A ÓRBITA DE VÊNUS
Minha mãe havia dito que da próxima vez tomaria uma medida drástica. E foi o que ela realmente fez. Quando eu entrei em casa naquela noite -bêbada e drogada- minha mãe já me esperava com as minhas roupas nas mãos. “Vá embora, desgraçada!” foram estas as duras palavras que eu ouvi. Meu namorado me esperava o lado de fora, pois eu havia prometido pegar mais dinheiro. Ele já morava nas ruas e, a partir daquele momento, essa era a minha nova realidade. Não me importei muito porque eu já passava a maior parte do tempo consumindo drogas nas ruas. Porém a situação começou a ficar difícil, ninguém nos dava emprego. Resolvemos ir para a capital do Estado.
Em Natal, as coisas começaram a melhorar. Mas a gente ainda morava nas ruas e Maurício (meu namorado) sempre perdia os empregos que conseguia, seja por roubo ou porque o patrão descobria que ele era usuário de drogas. O grande choque veio quando eu soube que estava grávida. Maurício até me deu uma surra por causa disso. A partir daí comecei a fumar cada vez mais. Será uma sorte se meu filho não nascer com algum defeito. Eu nem pensava em parar de me drogar. Achava que aquilo ia esconder todos os meus problemas. Maurício me estimulava para tirar o bebê, porém eu nunca aceitei, não era justo.
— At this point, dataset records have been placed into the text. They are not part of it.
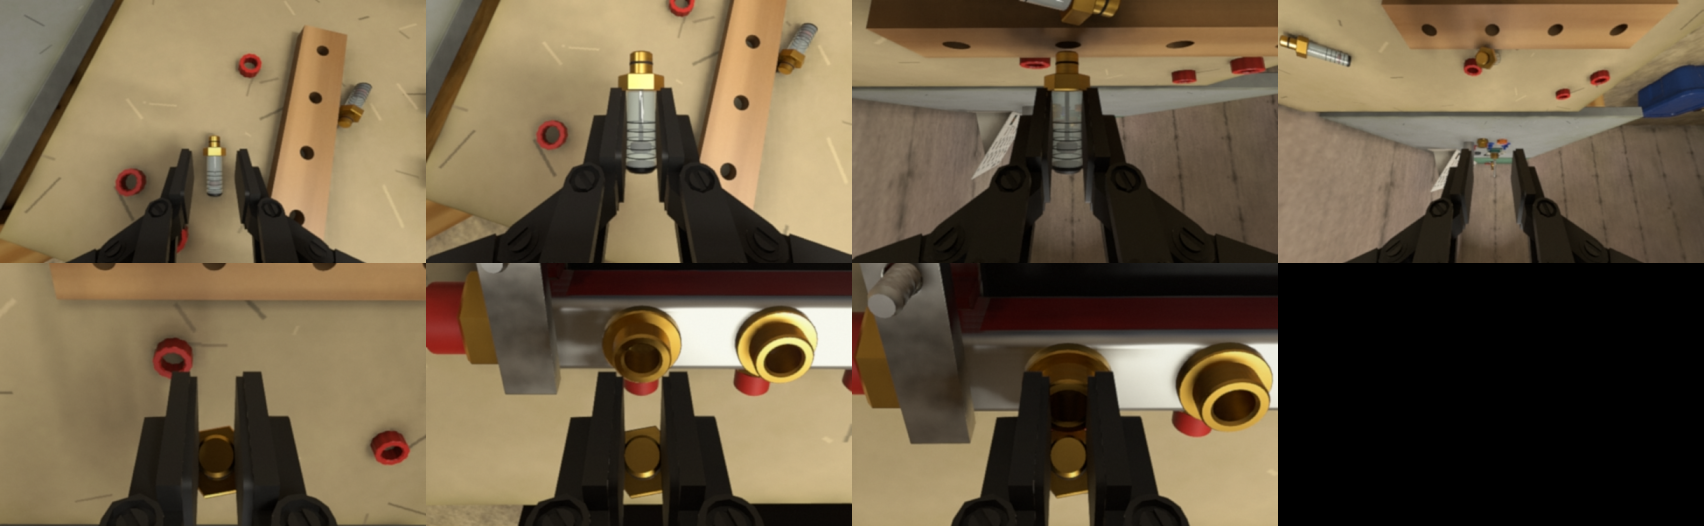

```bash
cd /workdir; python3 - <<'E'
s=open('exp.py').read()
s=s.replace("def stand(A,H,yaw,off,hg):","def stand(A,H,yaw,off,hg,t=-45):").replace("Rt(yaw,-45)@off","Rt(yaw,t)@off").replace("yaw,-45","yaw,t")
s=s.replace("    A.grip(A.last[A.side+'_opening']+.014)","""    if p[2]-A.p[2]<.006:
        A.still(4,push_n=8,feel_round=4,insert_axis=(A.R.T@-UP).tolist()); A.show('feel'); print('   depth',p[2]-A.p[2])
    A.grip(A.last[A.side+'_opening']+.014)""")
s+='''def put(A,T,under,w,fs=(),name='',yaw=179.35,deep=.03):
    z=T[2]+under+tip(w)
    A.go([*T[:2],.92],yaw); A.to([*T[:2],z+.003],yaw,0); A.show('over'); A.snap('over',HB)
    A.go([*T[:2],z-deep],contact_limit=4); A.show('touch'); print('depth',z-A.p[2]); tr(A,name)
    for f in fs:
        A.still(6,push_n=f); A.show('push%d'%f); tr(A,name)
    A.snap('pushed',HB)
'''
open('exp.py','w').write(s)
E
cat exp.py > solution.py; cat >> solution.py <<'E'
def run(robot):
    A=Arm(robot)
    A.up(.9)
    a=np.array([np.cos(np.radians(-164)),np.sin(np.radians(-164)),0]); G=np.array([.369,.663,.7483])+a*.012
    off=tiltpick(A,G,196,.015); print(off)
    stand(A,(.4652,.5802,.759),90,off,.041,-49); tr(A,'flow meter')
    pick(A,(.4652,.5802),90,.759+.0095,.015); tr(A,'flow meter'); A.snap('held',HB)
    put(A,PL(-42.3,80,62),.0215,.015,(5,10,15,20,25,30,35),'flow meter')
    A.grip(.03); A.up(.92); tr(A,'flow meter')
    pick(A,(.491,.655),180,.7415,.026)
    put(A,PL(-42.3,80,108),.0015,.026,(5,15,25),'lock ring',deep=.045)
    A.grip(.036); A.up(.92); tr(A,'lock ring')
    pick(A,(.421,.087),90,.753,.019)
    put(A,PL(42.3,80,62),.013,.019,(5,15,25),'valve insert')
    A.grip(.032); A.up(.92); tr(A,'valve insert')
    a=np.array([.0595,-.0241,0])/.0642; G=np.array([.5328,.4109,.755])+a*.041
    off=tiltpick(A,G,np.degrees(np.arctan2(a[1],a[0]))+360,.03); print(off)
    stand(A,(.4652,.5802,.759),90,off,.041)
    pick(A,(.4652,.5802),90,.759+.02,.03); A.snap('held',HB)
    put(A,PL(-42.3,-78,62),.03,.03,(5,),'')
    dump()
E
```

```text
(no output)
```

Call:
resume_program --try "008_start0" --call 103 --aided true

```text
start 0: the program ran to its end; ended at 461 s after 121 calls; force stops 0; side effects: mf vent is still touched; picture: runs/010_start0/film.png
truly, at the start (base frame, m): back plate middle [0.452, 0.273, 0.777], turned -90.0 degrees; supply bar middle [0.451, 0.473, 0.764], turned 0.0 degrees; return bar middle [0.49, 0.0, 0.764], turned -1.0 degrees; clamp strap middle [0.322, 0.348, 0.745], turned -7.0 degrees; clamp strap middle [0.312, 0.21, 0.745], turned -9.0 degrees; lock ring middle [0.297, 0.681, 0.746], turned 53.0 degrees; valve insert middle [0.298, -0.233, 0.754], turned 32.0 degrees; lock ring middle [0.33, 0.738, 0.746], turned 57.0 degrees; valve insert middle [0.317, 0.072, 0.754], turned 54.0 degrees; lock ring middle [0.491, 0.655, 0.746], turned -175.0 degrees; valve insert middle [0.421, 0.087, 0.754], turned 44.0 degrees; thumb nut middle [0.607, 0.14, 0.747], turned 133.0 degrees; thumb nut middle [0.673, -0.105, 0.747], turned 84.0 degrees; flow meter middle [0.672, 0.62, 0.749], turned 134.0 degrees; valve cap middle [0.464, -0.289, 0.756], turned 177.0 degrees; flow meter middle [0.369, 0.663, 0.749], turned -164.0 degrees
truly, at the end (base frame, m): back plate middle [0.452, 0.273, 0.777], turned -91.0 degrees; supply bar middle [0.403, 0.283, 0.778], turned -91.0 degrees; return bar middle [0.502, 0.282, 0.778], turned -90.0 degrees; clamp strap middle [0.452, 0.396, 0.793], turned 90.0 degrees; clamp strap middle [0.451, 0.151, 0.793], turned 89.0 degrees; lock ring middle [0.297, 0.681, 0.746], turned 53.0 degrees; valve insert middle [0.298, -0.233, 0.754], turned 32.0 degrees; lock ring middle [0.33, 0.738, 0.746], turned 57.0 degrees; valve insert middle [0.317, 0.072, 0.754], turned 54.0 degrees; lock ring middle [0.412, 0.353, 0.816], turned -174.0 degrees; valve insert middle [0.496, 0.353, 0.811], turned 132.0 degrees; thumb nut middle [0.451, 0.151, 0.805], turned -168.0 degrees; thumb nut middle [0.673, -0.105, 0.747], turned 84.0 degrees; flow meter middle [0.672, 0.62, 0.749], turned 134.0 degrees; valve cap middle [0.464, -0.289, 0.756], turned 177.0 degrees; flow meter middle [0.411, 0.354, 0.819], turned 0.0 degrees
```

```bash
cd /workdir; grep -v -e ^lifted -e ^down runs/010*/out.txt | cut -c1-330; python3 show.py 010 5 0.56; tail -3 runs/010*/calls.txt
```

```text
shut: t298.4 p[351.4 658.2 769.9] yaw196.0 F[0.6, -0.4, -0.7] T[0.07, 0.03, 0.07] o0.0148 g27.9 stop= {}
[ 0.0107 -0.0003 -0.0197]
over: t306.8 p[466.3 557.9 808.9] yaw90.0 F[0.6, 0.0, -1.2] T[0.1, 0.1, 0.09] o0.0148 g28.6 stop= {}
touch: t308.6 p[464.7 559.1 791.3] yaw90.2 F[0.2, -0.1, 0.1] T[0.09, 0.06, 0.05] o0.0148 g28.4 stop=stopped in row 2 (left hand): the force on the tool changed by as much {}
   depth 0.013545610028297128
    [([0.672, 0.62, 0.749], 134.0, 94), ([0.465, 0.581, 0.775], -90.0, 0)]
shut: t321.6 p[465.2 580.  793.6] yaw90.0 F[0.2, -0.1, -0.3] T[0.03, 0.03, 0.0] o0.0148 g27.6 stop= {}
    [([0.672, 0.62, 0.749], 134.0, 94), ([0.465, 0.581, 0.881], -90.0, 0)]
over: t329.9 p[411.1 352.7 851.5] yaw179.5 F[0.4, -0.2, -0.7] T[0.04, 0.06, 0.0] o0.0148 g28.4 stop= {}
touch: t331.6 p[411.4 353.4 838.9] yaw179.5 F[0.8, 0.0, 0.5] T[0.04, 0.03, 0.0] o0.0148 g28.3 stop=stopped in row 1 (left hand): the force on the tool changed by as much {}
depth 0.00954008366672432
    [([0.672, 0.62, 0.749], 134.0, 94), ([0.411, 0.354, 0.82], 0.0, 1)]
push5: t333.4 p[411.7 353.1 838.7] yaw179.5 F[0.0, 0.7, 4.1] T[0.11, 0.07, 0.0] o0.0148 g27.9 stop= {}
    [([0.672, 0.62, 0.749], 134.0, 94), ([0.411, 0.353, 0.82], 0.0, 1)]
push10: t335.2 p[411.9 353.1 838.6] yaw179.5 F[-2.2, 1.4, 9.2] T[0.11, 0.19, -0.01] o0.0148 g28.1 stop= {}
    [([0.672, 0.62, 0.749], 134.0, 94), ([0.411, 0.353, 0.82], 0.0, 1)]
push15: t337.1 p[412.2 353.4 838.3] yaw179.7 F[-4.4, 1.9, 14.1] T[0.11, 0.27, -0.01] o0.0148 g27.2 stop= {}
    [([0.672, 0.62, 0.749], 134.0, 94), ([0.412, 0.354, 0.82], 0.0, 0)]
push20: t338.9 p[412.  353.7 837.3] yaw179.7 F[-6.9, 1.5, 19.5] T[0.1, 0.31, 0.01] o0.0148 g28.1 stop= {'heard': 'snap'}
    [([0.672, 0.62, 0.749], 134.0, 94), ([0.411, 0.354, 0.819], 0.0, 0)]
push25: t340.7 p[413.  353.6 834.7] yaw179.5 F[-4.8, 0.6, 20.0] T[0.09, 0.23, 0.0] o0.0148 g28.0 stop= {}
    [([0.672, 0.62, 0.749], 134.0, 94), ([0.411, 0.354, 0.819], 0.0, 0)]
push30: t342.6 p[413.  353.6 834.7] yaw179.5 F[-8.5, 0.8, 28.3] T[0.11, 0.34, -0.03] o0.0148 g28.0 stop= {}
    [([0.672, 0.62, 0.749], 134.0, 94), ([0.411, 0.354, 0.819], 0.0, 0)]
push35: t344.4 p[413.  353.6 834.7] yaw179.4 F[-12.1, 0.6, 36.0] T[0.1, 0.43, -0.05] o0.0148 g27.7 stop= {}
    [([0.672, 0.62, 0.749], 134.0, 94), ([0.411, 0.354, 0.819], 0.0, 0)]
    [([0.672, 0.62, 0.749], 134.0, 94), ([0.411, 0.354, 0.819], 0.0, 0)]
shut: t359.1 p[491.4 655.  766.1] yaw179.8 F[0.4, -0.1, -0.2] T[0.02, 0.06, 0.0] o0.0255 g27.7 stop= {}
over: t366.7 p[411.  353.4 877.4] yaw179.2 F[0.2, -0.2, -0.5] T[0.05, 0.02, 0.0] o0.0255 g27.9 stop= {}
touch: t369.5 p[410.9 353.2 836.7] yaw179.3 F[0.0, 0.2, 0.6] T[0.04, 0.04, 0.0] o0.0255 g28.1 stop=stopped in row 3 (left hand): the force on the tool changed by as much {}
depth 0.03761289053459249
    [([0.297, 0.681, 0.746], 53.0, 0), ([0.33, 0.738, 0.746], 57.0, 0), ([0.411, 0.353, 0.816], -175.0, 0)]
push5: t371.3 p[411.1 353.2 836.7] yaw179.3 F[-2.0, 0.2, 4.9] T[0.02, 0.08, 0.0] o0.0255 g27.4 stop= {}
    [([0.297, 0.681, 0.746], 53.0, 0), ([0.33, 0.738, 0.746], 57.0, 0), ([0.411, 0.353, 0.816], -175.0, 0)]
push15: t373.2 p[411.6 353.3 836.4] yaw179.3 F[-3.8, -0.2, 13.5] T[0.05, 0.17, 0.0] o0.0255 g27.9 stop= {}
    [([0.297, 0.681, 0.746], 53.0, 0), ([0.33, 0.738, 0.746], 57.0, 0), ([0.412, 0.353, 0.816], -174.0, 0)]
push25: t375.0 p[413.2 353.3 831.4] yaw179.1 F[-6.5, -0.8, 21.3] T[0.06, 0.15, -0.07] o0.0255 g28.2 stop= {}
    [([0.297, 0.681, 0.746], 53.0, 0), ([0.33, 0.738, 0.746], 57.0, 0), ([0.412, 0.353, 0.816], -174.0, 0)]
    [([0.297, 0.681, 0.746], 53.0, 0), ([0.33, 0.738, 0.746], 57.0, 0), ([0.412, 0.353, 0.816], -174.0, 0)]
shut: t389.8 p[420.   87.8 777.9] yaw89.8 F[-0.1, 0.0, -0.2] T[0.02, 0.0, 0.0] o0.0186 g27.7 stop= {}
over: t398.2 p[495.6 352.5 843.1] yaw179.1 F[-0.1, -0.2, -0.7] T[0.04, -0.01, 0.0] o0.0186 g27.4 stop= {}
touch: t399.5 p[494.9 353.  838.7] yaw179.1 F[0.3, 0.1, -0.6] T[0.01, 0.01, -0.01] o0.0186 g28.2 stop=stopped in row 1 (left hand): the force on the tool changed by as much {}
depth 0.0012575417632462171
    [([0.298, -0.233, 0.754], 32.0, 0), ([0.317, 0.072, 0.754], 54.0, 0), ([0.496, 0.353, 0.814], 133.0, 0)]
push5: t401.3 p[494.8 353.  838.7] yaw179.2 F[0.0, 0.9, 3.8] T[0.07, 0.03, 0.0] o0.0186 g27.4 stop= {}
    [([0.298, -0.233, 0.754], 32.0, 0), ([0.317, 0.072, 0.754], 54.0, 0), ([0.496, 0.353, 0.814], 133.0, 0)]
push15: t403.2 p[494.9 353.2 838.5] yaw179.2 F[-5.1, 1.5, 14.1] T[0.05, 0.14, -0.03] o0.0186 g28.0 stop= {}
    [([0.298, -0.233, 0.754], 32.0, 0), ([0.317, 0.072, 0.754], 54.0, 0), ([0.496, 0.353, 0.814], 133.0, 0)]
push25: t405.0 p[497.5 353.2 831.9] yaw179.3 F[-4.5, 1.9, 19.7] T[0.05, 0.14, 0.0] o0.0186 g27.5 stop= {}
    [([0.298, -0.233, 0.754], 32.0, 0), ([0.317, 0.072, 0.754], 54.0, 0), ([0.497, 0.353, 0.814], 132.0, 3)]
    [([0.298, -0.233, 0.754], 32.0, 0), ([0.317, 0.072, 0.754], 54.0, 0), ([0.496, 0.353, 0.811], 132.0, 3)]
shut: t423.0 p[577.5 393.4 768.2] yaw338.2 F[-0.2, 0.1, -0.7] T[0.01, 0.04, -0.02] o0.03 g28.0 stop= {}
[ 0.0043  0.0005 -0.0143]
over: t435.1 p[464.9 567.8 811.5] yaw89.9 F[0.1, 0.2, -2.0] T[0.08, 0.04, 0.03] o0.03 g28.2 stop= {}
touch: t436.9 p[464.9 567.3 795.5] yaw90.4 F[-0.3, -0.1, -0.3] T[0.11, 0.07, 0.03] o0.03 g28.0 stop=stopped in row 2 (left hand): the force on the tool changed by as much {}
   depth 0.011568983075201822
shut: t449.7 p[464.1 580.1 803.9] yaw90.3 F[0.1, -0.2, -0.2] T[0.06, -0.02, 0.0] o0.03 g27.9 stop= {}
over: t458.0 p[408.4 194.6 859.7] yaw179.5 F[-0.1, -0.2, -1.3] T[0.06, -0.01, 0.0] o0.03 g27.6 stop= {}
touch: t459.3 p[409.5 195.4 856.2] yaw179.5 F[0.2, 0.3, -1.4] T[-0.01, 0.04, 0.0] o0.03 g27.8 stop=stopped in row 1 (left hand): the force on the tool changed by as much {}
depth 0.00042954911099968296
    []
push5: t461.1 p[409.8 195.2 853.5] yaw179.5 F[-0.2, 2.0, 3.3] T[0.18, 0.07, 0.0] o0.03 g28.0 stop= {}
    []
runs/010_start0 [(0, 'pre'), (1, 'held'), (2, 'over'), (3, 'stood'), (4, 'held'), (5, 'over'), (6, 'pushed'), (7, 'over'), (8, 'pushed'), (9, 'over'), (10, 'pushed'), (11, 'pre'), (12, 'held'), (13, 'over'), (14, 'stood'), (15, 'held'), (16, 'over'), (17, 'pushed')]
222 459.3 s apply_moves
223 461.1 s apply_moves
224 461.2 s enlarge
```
Certa vez estávamos discutindo quando Maurício me empurrou. Eu caí e bati a cabeça, até desmaiei. Mas, como eu sou forte, isso não causou traumas nem em mim nem no meu filho.
Quando eu estava com cinco meses de gravidez, conseguimos uma vaga em um abrigo. Tudo começava a melhorar. O abrigo exigia que Maurício trabalhasse e parasse e usar drogas. A primeira parte ele cumpriu, mas a outra ele nunca acataria. Pelo menos até o fim da gravidez eu não consumirei nenhum tipo de droga, nem cigarro. Depois, eu não sei. Talvez uma criança me ensine a viver.
O último trabalho de Maurício foi em um posto e gasolina. Estava tudo bem até ele se envolver com o tráfico. Ninguém nunca desconfiaria. O comprador vinha encher o tanque do carro, na hora e receber o troco, o frentista (Maurício) entregava “algo a mais”.
Ontem foi um dia muito difícil. Maurício roubou trezentos reais do caixa do posto. O chefe dele descobriu e chamou a polícia. Esta facilmente concluiu que o ladrão também era traficante. O pai do meu filho foi preso, nunca mais quero vê-lo. Nesse mesmo dia eu telefonei para a minha mãe e contei tudo que me aconteceu. Felizmente, ela aceitou-me de volta. Também ontem, eu conheci um rapaz muito especial que vive uma situação parecida com a minha. Netuno. Bonito nome. Eu quero que me chamem de Vênus. Vênus como o planeta, Vênus como a deusa.
Agora eu estou em um ônibus. Vou para casa. Vou completar minha órbita. Uma órbita que eu não quero repetir.
ESTE CONTO FOI UMA PRÉVIA DO ROTEIRO "AS JORNADAS DE LAURA E NETUNO" QUE UE ESCREVEREI EM BREVE.